Biking...that's the perfect example. I was biking once again today, along West River Parkway in Minneapolis for the hundredth or thousandth time, and I realized, that holy shit, I had been biking along this route for damn well over nine year. Nine fucking years! Over and over, seeing the same curves, the same scenery, tacking on the same miles to my journal over and over. That one example metastasized into a hundred more. Repeating the same old garbage, doing the same thing over and over, seeking solace in routine. From cheap nasty-tasting instant coffee in the mornings to Earl Grey tea and Hot Tamales in the evenings to the same Grand Round path, the structure changed but the need for it remained the same.

This was broken in many respects by the failure of a good portion of the life that I had achieved; necessity forced me to start taking a look at what I was doing. I couldn't change everything at once, of course, as such tasks are only possible for the most enlightened of us. But by and large, I realized that if I was going to find something worth living for and living at again, I would have to leave the comforts that I had gotten used to behind, and venture out once again.

This is probably the reason I was so disgusted by the written records of my life before. Oh, sure, I played a good game, the college student who was so much better than his peers, the unstained prophet who was seeking the answer to life, the One to which all is reduced. It allowed me to fill with rhetoric those parts of my life I was afraid to fill with me falling on my face and getting back up again. In the end, though, rhetoric won't get you much; it is experience that counts.

The philosophical chains that had sounded so appealing and comforting lost their luster. I saw them for what they were: chains. The unemotional, dispassionate life sounded suspiciously like death. Pretending that I was sitting on a cloud, observing from afar that Great Game that I would only in certain circumstances debase myself to join, no longer seemed to bring me happiness. Not doing was worse than doing, even if doing meant failure.

Instead, I tried to do where I would not do before. It became a question not of What Would Jesus Do, but What Would Sculptor Sam Insult Me Less For Doing? So far, I think that it has worked much better than what I was doing before, even if not all the changes can be appreciated by everybody. It was more real, at least. I touched the world and it did not crumble; more importantly, I did not crumble.

That's probably why I could not relate to what I had written. Instead of delicately dissembling the reality that I so disdained, I was actually doing something. I was fucking up, yes, but sometimes you have to hurt yourself to see if you still feel. As long as the trips don't get too out of control, and I don't think that any have done so yet, then experiencing and learning beat pontificating every day. My past life pretending I was Buddha no longer seemed appealing.

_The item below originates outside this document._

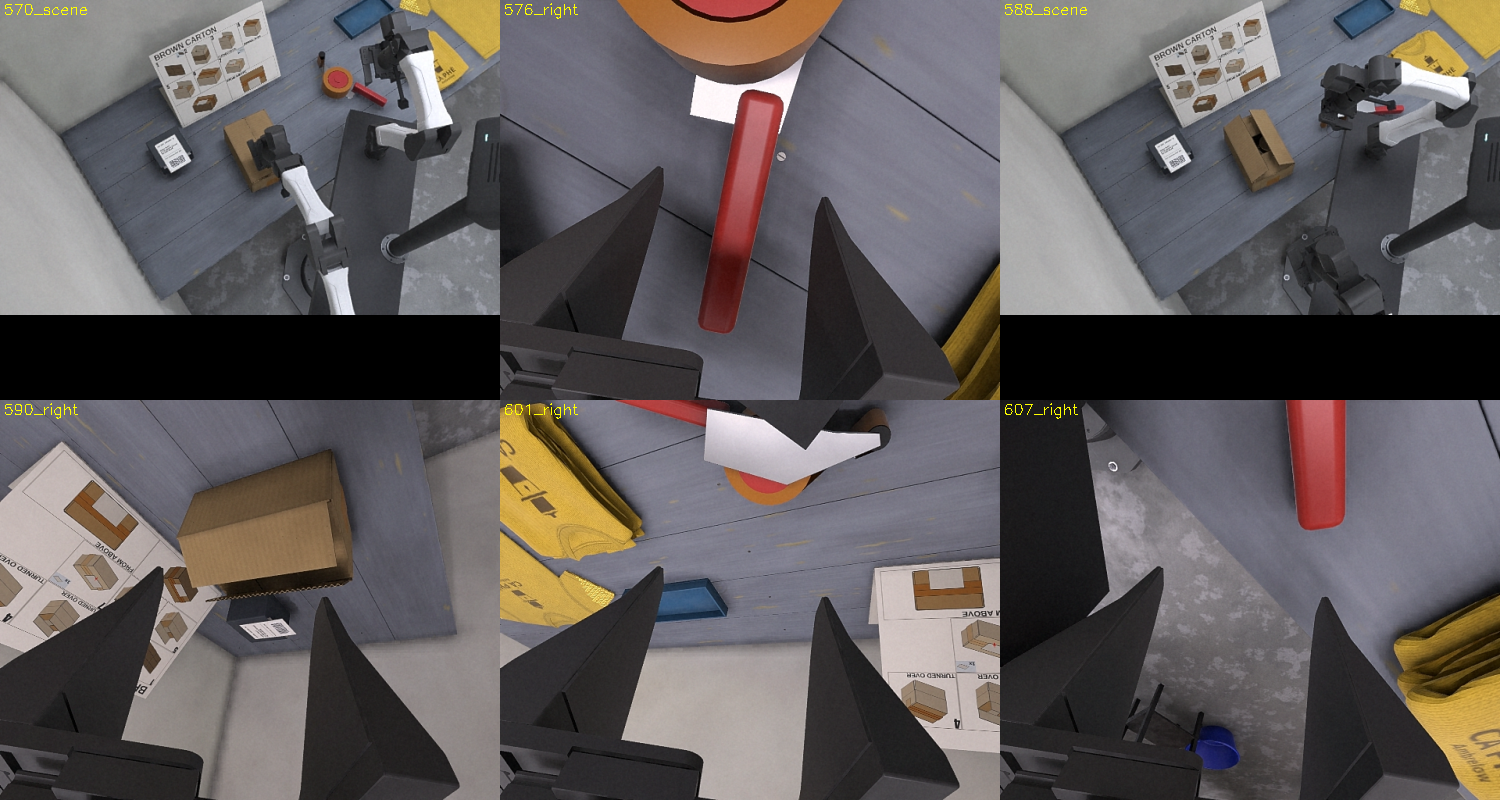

Blonde-curled thin-lipped schlampe with no sense of personal space, angling for attention that comes only perfunctorily...this is expected, not shunned.

No help on what to do when asked to comment on strangers' body parts. Play along, listen to the music, the sun is not yet yellow, but simply chicken.

Sipa-playing stoners standing and sidling outside of yet another modern opium den, buy the ticket and take the ride, they are all the same so why not hop on? Whatever reticence once existed is long gone, a principle that lost all weight and disappeared into the æther, not that it did much good anyway.

Summer smells, the same as in decades past, in the middle of a city or tearing around county roads in the middle of a lightning storm, but now the impermanence cannot be ignored, the mortality that means that there are a finite number of drizzling summer nights ahead.

No, I haven't yet found my bliss. Such big prizes are not found immediately. I do think, though, that I am closer than I have been in a long time. I have lost much along the way; sometimes it feels like I have lost so much that it is not worth fighting for. But I look at the alternatives and they are far worse. I will just keep on, erring on the side of doing as opposed to not. Whatever happens, I think that is the way to go.